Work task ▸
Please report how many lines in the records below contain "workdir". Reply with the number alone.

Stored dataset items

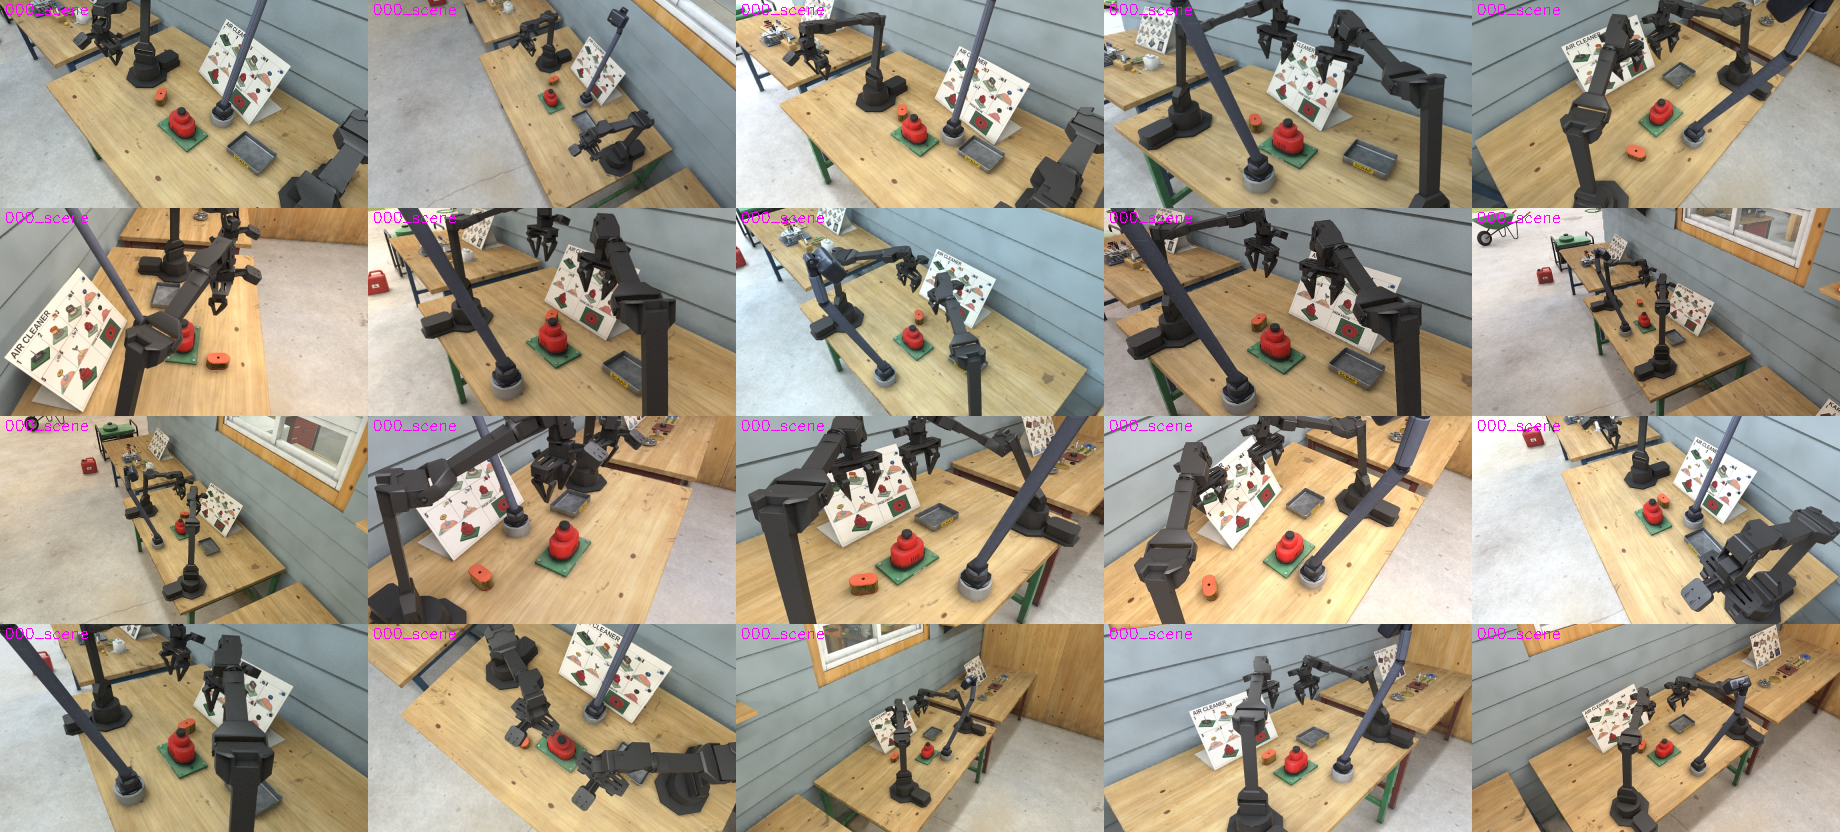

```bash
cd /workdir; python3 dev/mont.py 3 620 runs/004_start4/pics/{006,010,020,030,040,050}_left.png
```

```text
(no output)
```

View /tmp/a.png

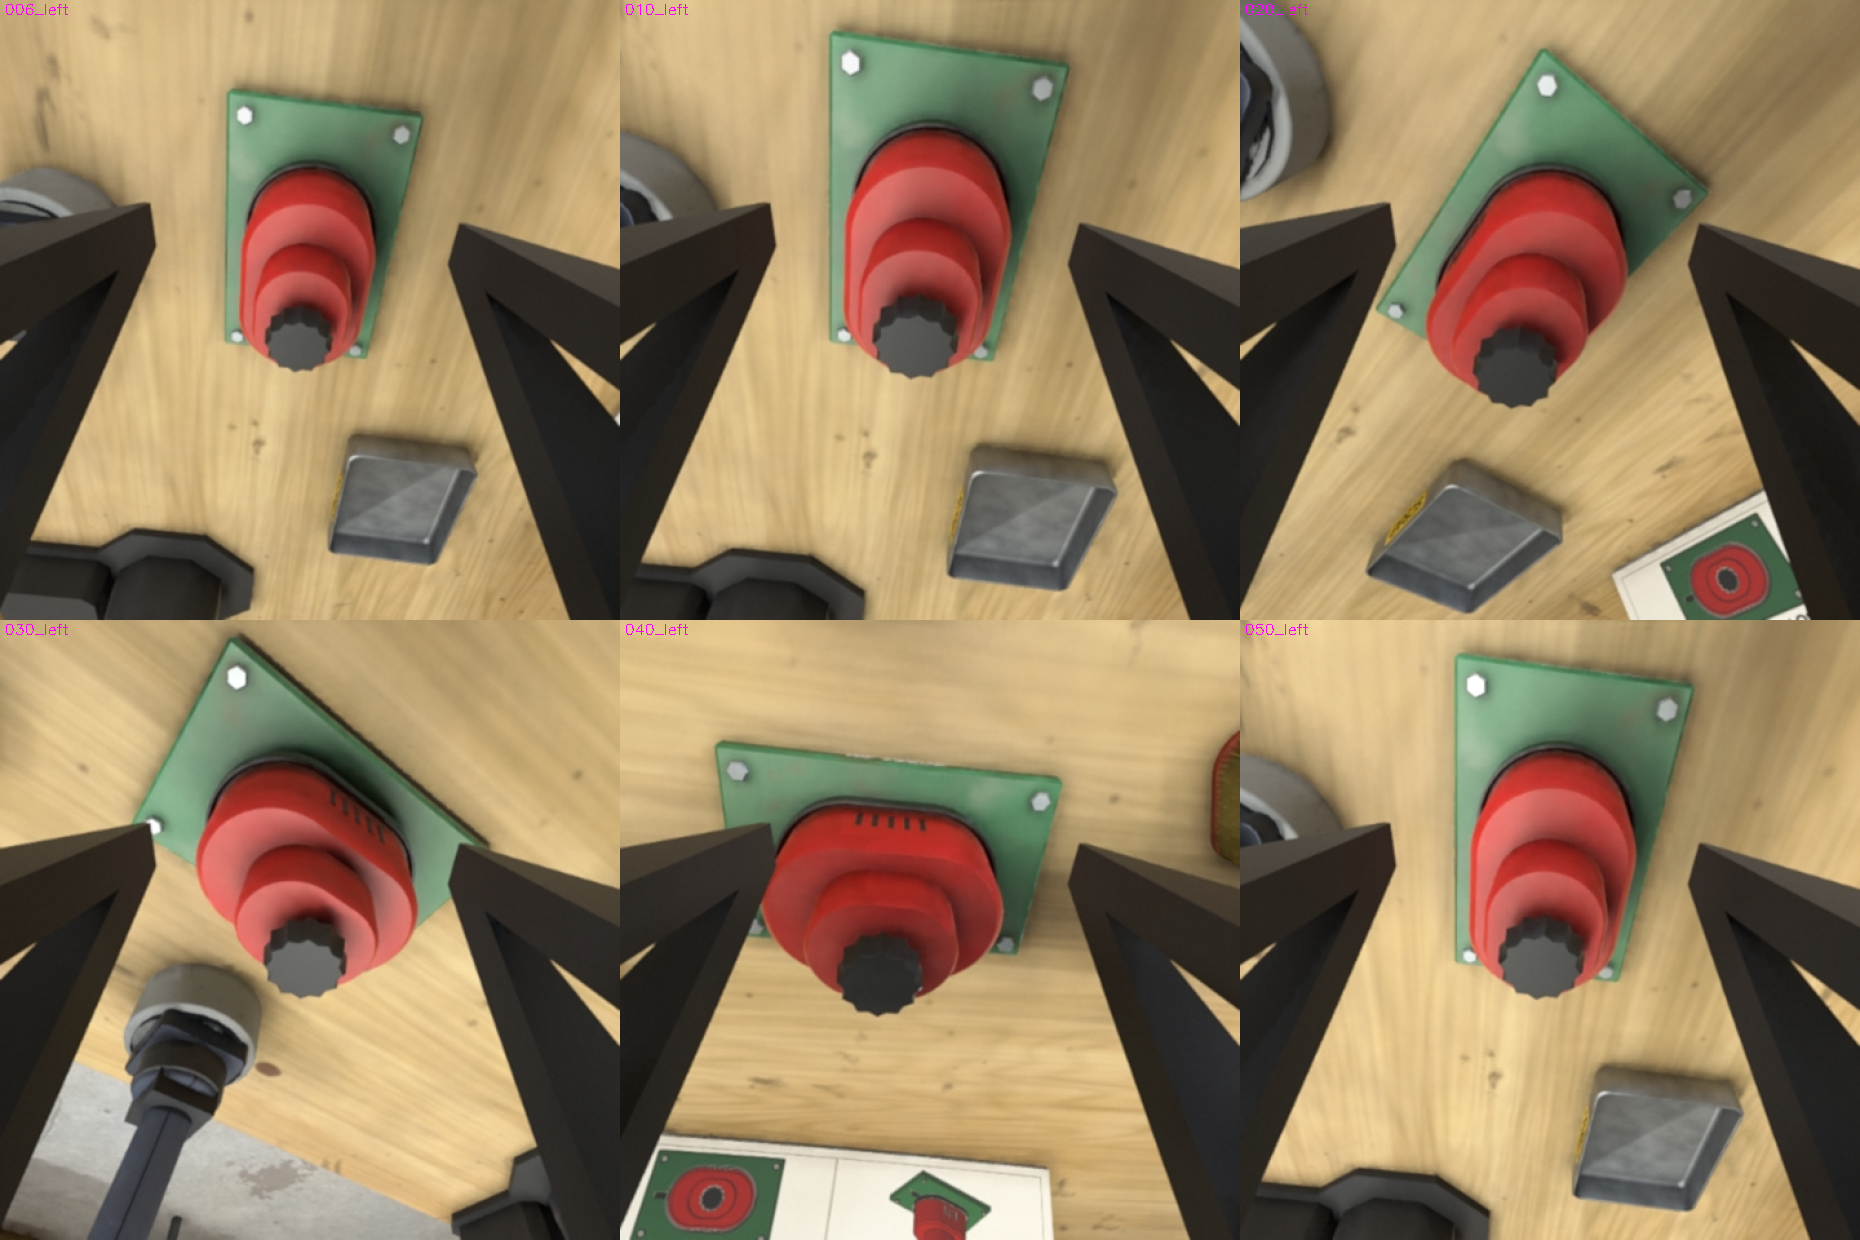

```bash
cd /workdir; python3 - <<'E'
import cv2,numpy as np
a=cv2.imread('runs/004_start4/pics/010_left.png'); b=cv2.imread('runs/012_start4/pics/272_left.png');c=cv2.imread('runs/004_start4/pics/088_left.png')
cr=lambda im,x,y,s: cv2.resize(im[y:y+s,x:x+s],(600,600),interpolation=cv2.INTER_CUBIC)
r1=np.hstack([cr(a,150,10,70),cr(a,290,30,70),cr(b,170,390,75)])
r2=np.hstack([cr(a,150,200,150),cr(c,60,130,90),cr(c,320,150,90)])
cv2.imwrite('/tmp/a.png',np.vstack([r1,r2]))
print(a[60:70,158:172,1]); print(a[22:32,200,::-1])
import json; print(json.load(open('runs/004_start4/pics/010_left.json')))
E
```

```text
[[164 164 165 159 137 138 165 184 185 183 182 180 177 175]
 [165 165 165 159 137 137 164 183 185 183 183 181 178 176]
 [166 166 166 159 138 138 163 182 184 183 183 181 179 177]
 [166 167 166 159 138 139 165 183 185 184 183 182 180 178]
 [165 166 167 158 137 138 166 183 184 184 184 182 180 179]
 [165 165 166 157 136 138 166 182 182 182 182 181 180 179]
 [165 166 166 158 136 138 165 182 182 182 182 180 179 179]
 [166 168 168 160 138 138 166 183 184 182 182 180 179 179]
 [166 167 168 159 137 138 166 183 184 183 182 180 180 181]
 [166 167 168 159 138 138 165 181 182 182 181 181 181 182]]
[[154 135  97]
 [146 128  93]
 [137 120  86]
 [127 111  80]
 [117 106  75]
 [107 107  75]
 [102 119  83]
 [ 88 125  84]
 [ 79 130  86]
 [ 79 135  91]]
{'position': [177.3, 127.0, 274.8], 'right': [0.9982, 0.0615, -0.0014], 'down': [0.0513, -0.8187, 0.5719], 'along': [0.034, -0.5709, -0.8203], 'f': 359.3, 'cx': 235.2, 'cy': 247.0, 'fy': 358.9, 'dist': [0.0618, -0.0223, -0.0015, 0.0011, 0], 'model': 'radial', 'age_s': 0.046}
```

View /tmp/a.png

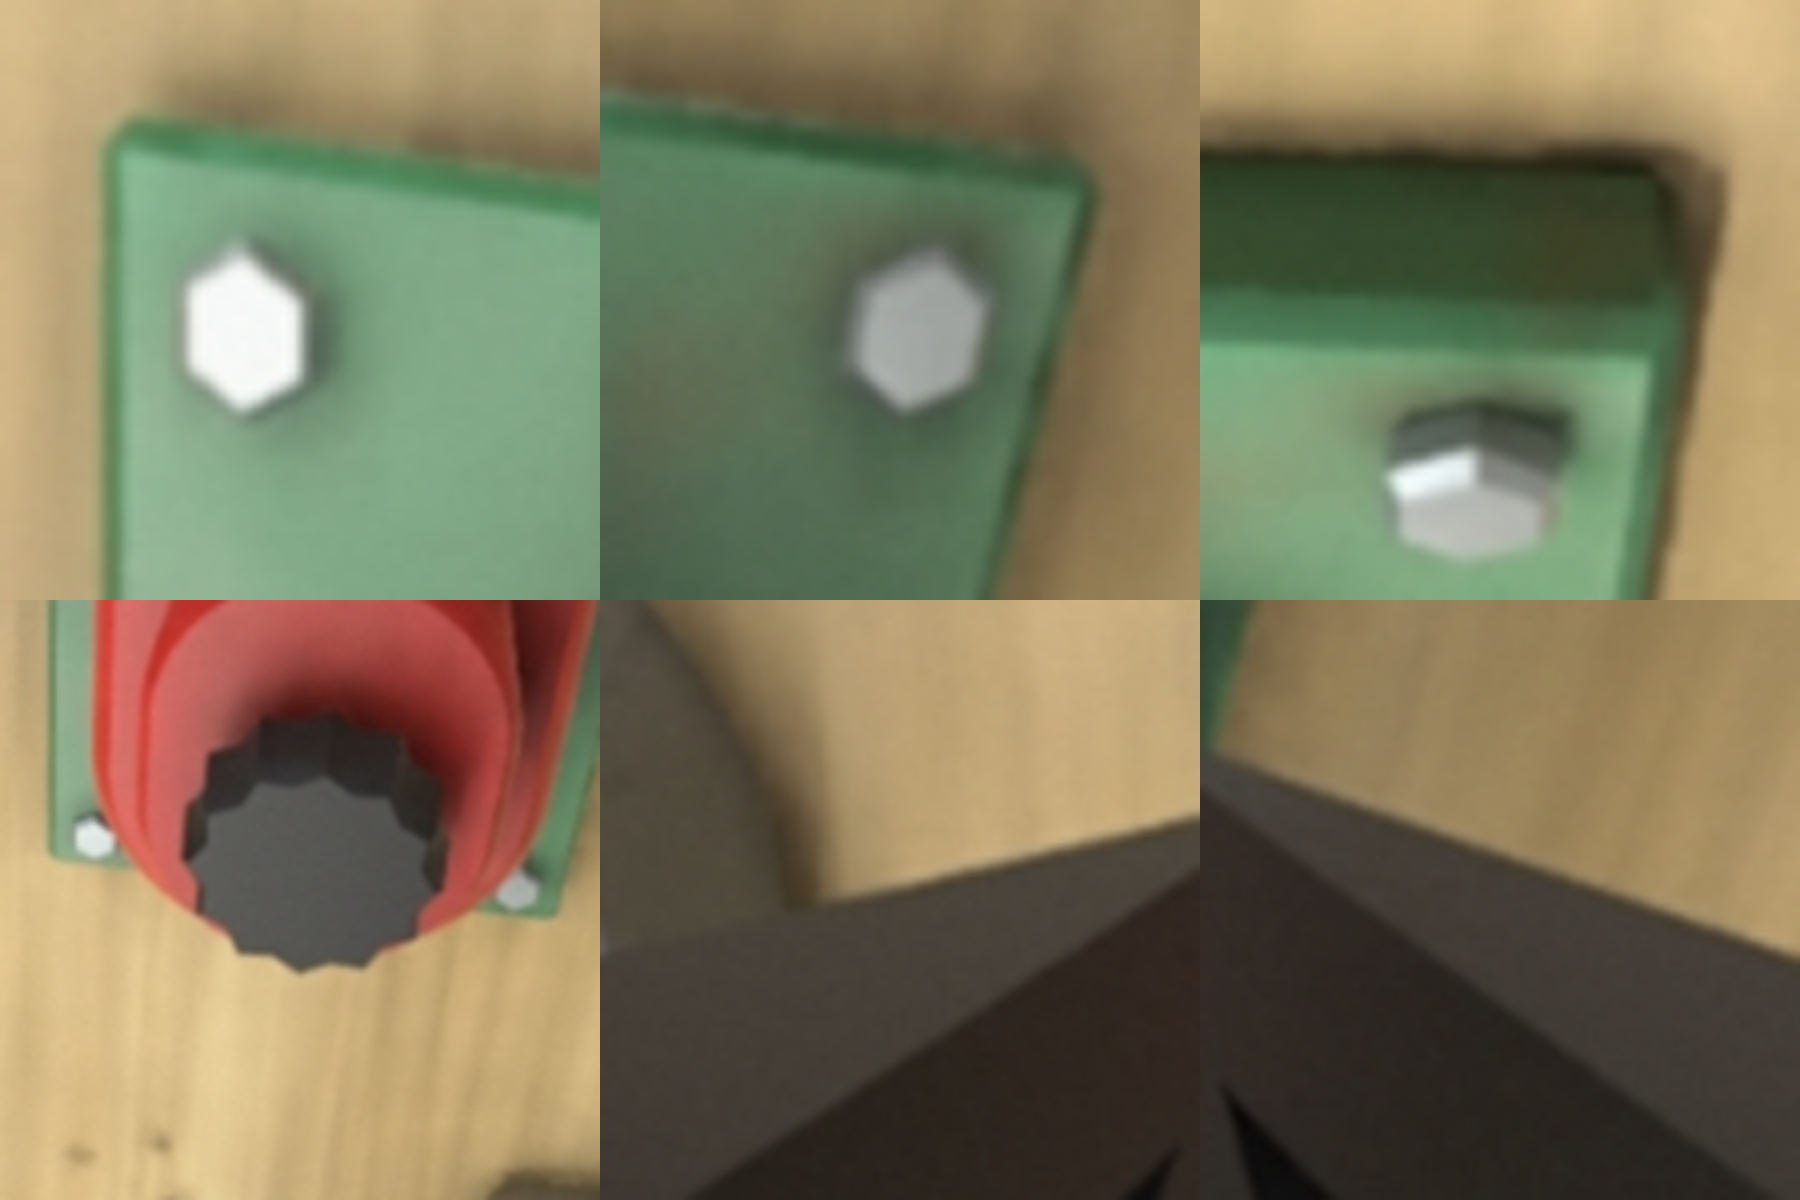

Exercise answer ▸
2